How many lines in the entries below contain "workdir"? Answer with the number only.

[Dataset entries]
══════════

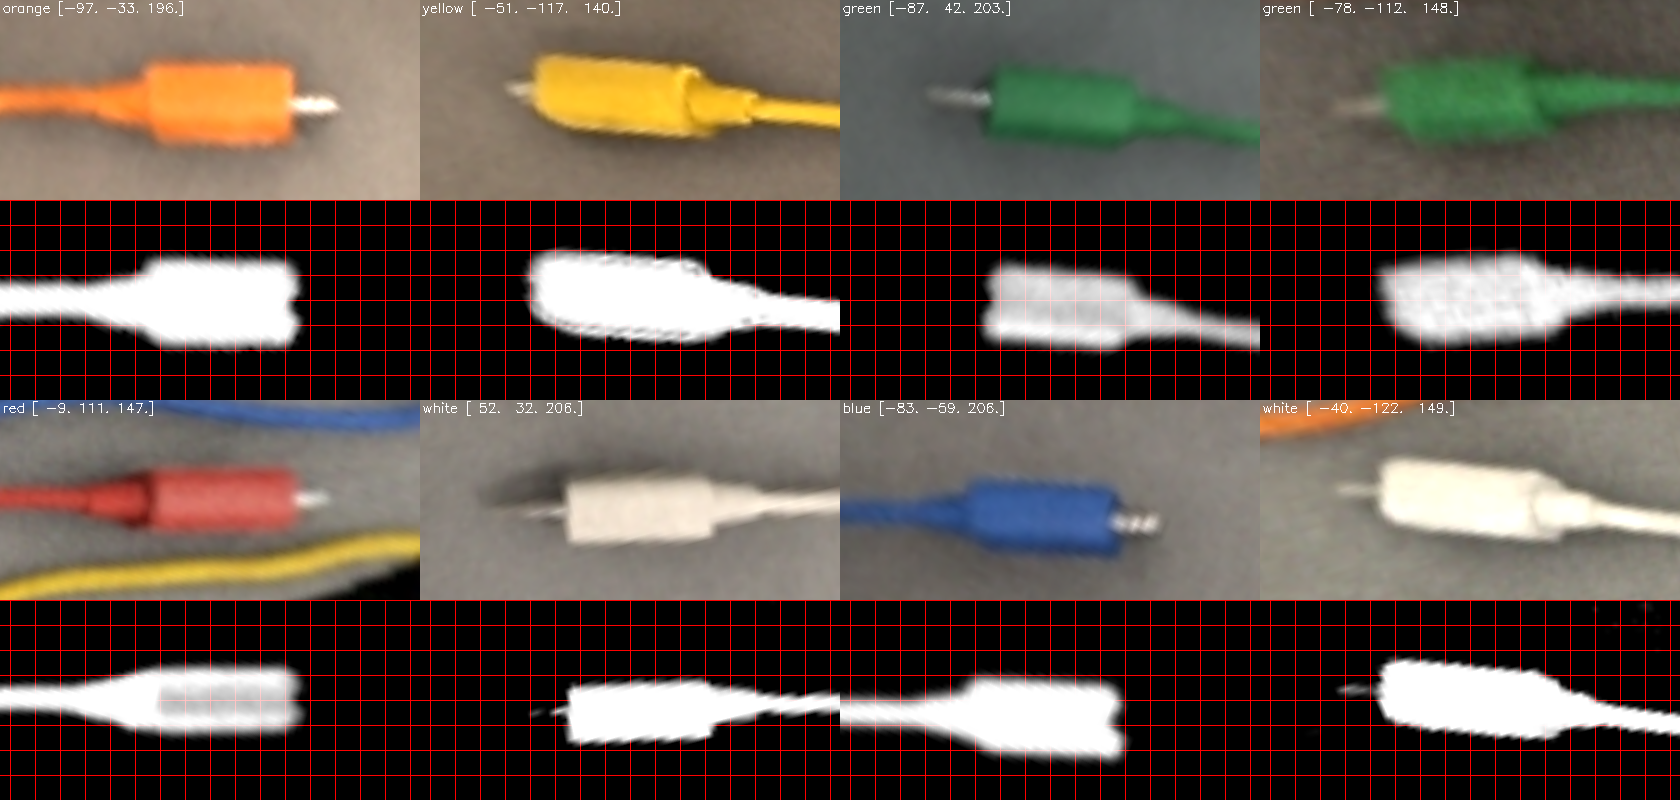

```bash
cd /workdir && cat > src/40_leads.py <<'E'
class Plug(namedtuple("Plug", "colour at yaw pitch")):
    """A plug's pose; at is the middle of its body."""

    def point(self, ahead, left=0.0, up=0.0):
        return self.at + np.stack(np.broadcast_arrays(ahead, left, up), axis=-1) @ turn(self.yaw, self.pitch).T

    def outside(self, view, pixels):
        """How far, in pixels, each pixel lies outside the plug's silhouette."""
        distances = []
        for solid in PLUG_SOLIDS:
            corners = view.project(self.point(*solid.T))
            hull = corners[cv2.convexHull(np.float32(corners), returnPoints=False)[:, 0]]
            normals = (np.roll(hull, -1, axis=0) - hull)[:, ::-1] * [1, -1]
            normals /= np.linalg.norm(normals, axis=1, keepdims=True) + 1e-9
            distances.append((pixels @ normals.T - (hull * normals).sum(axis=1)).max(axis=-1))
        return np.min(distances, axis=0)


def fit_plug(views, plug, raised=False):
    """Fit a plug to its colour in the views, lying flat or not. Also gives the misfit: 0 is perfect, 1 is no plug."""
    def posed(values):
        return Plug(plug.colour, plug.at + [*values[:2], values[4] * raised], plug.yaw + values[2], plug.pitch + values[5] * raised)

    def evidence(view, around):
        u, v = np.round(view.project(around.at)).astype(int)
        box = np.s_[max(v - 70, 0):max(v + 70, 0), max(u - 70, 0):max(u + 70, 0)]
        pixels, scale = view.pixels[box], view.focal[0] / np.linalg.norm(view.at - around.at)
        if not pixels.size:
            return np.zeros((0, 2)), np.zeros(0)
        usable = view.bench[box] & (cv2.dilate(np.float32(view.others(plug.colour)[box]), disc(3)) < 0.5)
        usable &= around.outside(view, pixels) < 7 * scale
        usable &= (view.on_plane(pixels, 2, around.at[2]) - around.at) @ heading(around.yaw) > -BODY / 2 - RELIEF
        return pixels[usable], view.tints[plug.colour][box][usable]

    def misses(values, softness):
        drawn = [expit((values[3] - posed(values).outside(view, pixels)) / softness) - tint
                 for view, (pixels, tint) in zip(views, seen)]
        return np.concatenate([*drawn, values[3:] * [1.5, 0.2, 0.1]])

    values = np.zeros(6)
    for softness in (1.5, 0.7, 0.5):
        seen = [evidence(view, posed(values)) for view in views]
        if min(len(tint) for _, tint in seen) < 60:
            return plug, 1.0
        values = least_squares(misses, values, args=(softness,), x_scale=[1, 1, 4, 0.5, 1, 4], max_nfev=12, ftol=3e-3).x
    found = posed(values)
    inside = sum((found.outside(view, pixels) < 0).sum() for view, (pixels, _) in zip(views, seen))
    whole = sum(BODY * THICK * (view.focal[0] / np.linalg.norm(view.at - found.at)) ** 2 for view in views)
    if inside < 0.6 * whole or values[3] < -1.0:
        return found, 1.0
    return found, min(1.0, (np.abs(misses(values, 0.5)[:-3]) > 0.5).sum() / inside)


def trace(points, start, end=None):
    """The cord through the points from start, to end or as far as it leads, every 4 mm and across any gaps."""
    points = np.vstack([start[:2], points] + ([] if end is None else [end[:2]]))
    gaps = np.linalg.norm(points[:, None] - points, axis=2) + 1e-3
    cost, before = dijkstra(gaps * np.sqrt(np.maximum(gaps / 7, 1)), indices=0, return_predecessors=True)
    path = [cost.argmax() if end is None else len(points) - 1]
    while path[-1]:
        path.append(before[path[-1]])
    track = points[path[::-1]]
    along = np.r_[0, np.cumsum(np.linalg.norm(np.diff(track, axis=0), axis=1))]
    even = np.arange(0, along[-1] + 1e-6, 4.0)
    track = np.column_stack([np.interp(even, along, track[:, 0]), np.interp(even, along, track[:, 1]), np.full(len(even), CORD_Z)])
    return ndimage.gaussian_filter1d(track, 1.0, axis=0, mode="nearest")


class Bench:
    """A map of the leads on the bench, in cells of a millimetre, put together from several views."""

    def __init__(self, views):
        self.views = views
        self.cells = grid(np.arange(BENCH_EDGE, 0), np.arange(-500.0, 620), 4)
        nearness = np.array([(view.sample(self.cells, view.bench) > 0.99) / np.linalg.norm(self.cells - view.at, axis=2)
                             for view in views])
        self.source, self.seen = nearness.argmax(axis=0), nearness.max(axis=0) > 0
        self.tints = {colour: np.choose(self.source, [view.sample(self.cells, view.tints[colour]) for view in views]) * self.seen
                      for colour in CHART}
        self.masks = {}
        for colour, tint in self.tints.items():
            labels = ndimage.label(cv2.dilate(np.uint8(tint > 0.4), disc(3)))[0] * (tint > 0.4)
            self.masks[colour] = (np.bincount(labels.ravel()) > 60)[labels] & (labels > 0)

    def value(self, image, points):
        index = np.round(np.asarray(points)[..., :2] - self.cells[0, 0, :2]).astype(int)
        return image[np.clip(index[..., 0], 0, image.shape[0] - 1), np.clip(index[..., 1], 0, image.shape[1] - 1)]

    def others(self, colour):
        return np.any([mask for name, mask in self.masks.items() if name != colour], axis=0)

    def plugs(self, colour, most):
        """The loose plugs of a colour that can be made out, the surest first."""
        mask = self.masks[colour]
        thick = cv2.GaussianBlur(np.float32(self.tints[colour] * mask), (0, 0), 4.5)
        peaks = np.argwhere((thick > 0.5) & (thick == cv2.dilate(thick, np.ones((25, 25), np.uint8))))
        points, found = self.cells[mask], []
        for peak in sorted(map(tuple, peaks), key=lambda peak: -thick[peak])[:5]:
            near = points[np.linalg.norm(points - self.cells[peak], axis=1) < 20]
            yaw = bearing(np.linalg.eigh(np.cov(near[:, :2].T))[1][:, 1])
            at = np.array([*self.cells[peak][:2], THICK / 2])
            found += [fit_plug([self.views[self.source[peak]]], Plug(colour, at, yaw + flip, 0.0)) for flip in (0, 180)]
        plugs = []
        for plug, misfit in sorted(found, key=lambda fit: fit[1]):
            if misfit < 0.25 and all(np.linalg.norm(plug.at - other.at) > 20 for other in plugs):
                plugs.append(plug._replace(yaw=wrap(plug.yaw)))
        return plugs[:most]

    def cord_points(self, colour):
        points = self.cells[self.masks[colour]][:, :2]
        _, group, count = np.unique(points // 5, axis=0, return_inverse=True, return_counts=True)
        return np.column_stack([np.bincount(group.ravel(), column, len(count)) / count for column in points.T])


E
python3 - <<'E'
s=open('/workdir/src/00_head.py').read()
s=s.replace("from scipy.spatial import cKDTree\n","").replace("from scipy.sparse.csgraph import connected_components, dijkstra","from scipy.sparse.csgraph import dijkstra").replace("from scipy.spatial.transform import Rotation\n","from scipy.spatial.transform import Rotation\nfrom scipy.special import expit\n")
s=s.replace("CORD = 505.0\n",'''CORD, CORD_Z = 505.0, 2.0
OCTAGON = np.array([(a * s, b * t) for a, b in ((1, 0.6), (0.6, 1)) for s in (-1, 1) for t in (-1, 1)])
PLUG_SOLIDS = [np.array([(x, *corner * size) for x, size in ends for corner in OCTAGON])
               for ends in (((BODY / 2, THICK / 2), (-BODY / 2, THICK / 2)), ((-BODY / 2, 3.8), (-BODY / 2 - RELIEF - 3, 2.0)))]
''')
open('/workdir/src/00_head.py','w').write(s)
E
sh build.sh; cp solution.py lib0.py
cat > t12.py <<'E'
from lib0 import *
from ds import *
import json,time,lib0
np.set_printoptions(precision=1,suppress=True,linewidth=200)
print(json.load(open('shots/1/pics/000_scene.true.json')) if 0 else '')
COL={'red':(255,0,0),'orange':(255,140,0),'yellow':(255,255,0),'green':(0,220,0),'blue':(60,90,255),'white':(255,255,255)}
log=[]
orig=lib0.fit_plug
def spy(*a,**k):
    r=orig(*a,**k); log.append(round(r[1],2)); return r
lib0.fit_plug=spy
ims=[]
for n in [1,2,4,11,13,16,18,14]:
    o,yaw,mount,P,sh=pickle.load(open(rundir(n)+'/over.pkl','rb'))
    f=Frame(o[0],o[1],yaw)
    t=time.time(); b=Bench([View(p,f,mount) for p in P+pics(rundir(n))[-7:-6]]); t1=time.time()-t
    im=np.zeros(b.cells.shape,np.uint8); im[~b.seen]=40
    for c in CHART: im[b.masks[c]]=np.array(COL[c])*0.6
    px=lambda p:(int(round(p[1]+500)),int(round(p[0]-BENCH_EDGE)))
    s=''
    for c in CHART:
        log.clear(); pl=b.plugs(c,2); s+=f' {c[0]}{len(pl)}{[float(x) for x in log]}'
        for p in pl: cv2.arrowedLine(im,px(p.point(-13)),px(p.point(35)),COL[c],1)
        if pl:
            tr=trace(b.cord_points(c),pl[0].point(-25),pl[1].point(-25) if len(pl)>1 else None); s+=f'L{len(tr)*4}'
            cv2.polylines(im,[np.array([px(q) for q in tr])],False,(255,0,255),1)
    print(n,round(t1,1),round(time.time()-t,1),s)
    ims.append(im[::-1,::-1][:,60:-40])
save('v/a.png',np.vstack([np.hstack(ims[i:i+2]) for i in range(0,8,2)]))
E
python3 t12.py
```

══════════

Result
3